4.1 Limitations and future directions
The findings of this study suggest that our ABT is a robust cognitive proxy of mood that can be tracked longitudinally. However, this study is limited in both temporal resolution of data collection and patient sample size. Identifying an index for mood that is independent of self- and clinician- reported assessments is an essential need of a successful treatment biomarker—one that this study suggests is filled by the ABT. The second essential component of a successful treatment biomarker is increased temporal specificity for tracking the effects of treatments like DBS. While the ABT has the potential to fill this need, the task data was collected at the same interval as the clinician-administered HDRS-17 scores. Thus, while we can resolve that ABT tracks mood as effectively as the HDRS-17, we cannot examine if changes in ABT due to different stimulation parameters occur on a faster time scale than the robust changes in HDRS-17 score. Future studies should investigate if ABT can track mood similarly to other depression inventories that can be collected at shorter time intervals such as the Computerized Adaptive Test–Depression Inventory (CAT-DI; Gibbons et al., 2012), or if ABT scores change on a faster time scale than HDRS-17. One way to identify the response latency of ABT is sampling at a greater number of time points throughout the course of treatment, perhaps by using an app-based collection of the ABT data which would be more accessible to patients for day-to-day screening than commuting to an office for behavioral monitoring.

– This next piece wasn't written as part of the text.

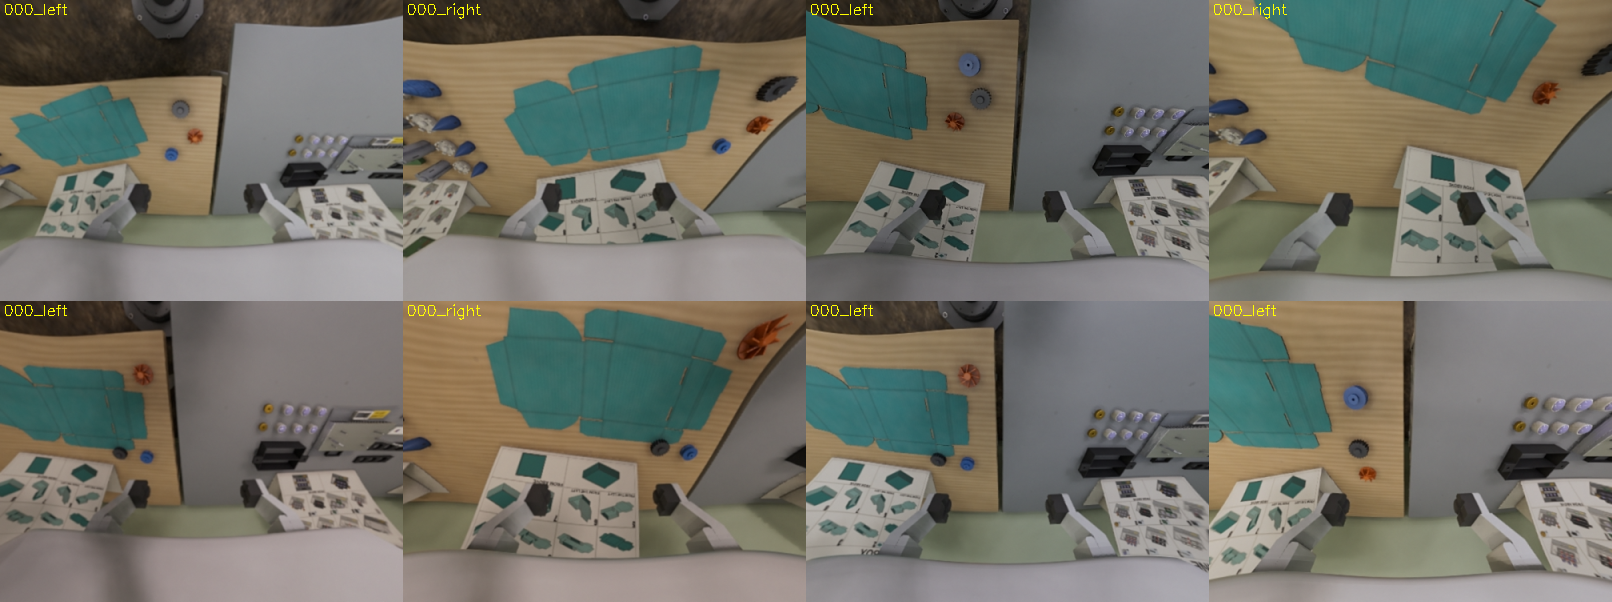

Ideally, changes in ABT would occur on the order of minutes following changes in stimulation parameters or when effective stimulation is turned off, in which case there is no need to collect ABT scores more frequently than the HDRS-17 scores. Unfortunately, this was not reflected in the current dataset, as an analysis of the effect of stimulation status on bias scores for the Emory cohort yielded a non-significant result, indicating that ABT score did not change after turning off stimulation during the Emory outpatient visits. For this reason, stimulation status was excluded from the final iteration of the linear mixed-effect model. It is possible that this relationship between bias score and stimulation status, as well as the relationship between HDRS-17 score and bias intensity (subtle vs. overt) went undetected because the study was not adequately powered to identify these effects with a sample size of 10 DBS patients. Still, it is also possible that the brief wash-out duration allotted between stimulation parameter change and ABT data collection (15 min) within an outpatient session was insufficient for the ABT score to change and for that change to be detected. The true duration of stimulation effect wash-out is not known, though some evidence suggests a slower wash-out with SCC stimulation than for VCVS (Holtzheimer et al., 2017).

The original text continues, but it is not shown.